I’m sitting here in the living room - shifting my eyes between NBA playing on the TV, a friend’s messages on my smartphone, the new apps on my tablet, and this blog post on my PC. Add to that the Super Mario game running on my Nintendo DS and the magazine article I was browsing on my Kindle and things become mind-boggling. This is the way life works now. These screens have come to dominate my life.
These screens emanate a digital bubble where everything is instant. A whole world at the mercy of our fingertips. Any information that I fancy can be gleaned at an instant. (I just googled the definition of the word glean) Friendships can be maintained with 13 letters and a punctuation mark: “H-A-P-P-Y B-I-R-T-H-D-A-Y!”, an event that the system already helped us remember. No matter what mood we’re in, there is an endless abundance of entertainment options in a hundred different languages. We can play games with people whose countries we can’t even spell. I know many people who find more excitement in downloading movies that in watching them. This bubble is a paradise for instant gratification.
It used to be that we have to actively log in to our PCs to start accessing our emails and favorite websites. No longer. With the advent and mass adoption of the new screens such as smartphones and tablets, the digital bubble becomes ever more addictive and inescapable. In this paradigm, there is no such thing as activities, only bombardments. We can rarely focus our cognitive spotlights on one or even two screens without feeling like we’re wasting time. In the course of writing this post alone, I’ve sent 6 text messages, played Temple Run while waiting for a Youtube video to load, and refreshed my Facebook newsfeed 11 times… It’s a never-ending treadmill and yet we keep clicking, refreshing… We can never get enough.

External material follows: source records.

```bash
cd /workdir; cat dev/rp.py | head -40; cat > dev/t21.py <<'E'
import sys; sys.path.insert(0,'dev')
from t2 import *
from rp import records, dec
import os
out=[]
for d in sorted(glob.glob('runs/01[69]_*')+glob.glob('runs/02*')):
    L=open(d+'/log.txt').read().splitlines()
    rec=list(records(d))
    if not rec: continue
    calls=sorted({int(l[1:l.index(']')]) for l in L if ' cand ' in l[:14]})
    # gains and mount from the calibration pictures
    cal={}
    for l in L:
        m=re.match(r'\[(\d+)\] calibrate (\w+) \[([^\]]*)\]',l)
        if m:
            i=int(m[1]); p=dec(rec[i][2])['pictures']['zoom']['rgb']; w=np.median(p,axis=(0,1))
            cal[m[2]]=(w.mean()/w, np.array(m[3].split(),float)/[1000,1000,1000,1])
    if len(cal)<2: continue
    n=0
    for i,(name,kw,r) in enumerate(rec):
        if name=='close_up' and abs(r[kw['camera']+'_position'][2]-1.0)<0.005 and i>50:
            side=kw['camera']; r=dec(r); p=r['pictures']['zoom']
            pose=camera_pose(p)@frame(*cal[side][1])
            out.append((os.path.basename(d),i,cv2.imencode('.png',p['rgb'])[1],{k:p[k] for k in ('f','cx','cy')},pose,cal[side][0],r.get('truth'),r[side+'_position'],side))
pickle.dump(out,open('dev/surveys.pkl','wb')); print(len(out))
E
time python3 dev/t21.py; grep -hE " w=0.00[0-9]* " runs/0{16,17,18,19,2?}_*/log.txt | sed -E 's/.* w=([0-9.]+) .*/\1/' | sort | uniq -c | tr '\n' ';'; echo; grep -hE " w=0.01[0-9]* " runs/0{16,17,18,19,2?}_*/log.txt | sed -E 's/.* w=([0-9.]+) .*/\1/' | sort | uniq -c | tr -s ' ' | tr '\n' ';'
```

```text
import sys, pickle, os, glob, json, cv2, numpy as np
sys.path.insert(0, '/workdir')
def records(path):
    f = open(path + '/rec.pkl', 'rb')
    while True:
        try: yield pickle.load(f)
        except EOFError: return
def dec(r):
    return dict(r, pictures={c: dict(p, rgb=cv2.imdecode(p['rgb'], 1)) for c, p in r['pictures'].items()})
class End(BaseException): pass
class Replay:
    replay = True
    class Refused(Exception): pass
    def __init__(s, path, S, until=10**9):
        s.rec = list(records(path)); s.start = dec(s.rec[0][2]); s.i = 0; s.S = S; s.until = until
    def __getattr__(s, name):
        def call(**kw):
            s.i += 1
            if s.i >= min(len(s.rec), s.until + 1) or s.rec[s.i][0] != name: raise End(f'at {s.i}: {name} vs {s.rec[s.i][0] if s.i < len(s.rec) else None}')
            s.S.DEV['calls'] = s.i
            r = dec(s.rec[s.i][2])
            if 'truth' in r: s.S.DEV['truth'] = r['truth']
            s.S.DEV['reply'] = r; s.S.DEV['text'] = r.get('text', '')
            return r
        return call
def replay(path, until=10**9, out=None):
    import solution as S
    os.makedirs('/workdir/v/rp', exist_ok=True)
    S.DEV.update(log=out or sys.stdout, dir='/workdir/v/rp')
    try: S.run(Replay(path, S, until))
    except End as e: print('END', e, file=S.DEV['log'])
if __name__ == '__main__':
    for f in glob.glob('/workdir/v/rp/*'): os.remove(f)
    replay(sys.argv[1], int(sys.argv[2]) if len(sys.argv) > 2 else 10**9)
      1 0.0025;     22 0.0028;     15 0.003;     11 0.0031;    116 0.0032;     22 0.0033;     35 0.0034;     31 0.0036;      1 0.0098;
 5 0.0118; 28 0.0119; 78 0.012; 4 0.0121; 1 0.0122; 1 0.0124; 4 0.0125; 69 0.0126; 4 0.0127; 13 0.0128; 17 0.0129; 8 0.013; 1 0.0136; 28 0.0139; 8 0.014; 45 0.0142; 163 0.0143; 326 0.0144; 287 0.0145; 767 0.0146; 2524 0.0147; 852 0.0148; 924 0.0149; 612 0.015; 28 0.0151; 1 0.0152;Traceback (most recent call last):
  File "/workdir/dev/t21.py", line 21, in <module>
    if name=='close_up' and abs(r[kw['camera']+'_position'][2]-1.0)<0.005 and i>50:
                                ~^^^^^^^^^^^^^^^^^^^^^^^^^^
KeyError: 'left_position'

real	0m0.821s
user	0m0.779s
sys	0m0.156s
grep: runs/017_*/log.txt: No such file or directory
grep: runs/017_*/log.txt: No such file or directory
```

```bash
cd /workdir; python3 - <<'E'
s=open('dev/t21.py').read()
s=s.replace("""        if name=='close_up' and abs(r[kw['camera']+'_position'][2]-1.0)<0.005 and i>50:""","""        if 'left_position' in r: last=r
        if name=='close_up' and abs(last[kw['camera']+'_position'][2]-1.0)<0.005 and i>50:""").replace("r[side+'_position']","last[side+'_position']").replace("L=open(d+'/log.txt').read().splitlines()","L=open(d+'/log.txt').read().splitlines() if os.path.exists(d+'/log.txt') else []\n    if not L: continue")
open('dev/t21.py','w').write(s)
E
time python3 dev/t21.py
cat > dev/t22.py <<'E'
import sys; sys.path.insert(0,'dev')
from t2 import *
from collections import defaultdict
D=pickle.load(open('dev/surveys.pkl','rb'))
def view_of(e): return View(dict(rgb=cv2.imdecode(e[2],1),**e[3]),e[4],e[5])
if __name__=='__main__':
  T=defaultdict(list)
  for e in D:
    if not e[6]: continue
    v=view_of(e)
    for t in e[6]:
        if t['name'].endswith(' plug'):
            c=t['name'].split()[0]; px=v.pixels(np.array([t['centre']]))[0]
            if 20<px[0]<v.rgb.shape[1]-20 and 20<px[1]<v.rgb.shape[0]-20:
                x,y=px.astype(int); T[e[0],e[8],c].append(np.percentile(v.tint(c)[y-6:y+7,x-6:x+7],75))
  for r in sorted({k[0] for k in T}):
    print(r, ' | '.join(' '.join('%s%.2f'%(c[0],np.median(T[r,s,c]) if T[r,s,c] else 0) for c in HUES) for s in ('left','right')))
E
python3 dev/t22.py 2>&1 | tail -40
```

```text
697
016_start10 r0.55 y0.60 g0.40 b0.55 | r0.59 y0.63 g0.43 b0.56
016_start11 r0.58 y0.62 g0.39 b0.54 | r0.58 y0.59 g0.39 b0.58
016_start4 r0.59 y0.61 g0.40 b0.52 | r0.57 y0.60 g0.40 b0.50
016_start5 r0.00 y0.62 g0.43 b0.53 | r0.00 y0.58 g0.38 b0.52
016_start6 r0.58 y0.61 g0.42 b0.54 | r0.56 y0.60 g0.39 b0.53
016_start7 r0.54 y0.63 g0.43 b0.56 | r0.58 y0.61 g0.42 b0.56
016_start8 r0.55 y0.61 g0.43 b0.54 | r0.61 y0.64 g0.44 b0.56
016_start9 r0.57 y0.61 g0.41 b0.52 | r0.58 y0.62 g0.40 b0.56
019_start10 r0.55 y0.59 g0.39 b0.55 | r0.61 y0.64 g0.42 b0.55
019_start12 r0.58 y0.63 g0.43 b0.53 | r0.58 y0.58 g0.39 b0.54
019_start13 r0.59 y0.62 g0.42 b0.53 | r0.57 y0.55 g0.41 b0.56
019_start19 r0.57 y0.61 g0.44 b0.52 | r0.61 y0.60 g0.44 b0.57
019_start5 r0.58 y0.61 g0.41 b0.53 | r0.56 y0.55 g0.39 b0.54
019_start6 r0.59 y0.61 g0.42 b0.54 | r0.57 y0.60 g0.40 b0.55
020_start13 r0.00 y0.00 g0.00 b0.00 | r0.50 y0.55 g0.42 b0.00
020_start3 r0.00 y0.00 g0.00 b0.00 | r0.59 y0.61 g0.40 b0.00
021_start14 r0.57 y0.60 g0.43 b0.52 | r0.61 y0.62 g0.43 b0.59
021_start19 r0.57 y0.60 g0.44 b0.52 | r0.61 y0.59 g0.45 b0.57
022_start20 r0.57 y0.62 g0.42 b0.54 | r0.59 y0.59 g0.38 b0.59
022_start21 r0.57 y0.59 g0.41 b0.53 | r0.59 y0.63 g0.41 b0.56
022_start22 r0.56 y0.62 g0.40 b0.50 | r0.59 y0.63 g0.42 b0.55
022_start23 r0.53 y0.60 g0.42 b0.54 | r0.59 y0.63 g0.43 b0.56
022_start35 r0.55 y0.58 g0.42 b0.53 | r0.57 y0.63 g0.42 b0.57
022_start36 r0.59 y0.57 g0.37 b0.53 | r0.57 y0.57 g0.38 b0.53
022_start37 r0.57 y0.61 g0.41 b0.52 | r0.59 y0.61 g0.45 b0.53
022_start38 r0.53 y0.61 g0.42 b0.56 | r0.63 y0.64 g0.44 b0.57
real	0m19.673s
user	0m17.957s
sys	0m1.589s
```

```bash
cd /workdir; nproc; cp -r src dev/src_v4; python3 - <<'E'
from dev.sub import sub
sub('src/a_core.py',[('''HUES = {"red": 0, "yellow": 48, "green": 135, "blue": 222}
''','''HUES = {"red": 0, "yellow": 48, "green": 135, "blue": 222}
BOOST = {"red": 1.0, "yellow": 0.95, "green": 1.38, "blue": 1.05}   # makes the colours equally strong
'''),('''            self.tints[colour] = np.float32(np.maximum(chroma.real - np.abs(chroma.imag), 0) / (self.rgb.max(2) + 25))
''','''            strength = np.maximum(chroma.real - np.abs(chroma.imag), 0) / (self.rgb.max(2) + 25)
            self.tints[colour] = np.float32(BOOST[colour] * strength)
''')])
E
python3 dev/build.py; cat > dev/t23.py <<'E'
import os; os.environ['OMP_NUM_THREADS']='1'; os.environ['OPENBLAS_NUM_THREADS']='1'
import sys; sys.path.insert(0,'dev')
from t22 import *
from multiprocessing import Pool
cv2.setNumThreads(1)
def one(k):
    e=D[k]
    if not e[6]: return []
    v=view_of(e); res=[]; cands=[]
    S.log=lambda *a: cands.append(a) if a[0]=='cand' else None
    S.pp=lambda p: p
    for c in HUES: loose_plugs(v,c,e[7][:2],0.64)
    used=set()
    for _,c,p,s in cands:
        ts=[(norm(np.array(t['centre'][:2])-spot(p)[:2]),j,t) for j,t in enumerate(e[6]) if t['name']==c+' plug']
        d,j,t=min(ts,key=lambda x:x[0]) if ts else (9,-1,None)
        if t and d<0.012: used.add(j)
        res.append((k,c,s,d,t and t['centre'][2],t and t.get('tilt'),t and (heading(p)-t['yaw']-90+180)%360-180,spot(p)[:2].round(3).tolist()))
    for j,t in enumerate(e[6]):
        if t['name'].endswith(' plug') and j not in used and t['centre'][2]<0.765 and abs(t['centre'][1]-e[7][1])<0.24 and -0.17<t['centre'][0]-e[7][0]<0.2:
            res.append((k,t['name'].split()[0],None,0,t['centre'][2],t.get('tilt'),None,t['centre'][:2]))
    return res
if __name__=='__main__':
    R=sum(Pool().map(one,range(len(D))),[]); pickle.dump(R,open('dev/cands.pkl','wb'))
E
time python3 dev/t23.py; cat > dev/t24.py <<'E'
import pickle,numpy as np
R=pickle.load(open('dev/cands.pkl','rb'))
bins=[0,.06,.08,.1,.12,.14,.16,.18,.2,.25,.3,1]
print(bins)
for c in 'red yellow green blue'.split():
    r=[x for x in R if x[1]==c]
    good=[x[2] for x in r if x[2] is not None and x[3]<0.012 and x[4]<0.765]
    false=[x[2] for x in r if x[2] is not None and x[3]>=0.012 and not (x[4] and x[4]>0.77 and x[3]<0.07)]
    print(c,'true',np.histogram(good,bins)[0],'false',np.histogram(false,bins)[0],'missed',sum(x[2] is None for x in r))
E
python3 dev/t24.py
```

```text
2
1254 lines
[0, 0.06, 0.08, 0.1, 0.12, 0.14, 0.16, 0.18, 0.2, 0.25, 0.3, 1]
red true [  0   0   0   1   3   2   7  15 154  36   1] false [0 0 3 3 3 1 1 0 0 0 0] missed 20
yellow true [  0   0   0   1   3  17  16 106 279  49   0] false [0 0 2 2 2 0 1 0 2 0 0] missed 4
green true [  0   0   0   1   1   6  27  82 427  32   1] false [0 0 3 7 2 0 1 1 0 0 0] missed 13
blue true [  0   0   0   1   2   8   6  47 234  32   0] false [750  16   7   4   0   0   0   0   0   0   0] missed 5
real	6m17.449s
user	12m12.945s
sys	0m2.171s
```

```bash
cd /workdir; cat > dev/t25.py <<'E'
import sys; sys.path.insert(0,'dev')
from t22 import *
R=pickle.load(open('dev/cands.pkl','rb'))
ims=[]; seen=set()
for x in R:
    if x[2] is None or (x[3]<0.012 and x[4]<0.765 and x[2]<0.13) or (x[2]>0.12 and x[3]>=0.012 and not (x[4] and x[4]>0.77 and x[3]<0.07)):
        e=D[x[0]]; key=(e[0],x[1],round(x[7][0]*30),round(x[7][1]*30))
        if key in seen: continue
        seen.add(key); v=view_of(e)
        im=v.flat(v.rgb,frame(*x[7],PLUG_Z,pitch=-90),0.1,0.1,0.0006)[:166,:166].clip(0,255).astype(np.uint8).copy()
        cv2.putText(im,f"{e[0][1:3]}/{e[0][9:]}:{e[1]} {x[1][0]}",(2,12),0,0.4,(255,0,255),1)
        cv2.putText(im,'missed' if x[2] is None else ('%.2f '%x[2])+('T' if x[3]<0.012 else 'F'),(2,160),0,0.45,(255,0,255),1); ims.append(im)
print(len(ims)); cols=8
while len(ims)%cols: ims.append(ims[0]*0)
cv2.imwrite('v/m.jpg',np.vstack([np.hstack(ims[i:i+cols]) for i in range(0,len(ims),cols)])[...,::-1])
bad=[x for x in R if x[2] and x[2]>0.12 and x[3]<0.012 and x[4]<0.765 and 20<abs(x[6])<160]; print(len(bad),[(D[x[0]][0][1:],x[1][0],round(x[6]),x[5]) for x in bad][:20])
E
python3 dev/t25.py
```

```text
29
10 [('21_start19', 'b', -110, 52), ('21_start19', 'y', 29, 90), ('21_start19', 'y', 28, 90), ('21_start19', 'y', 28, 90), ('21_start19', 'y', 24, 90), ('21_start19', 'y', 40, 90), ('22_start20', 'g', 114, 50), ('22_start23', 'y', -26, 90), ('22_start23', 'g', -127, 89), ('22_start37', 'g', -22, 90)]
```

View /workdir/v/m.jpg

The screens of modern life have saved lives and shrunk the world. But they have also shortened attention spans and isolated people. I know I have to be careful of the immense power of technology, but I spend over 90% of my waking hours with these screens. I live and breathe in the digital bubble and there’s no going back. I bought these gadgets and they make me happy; I own them, yes, but why do I feel like they own me?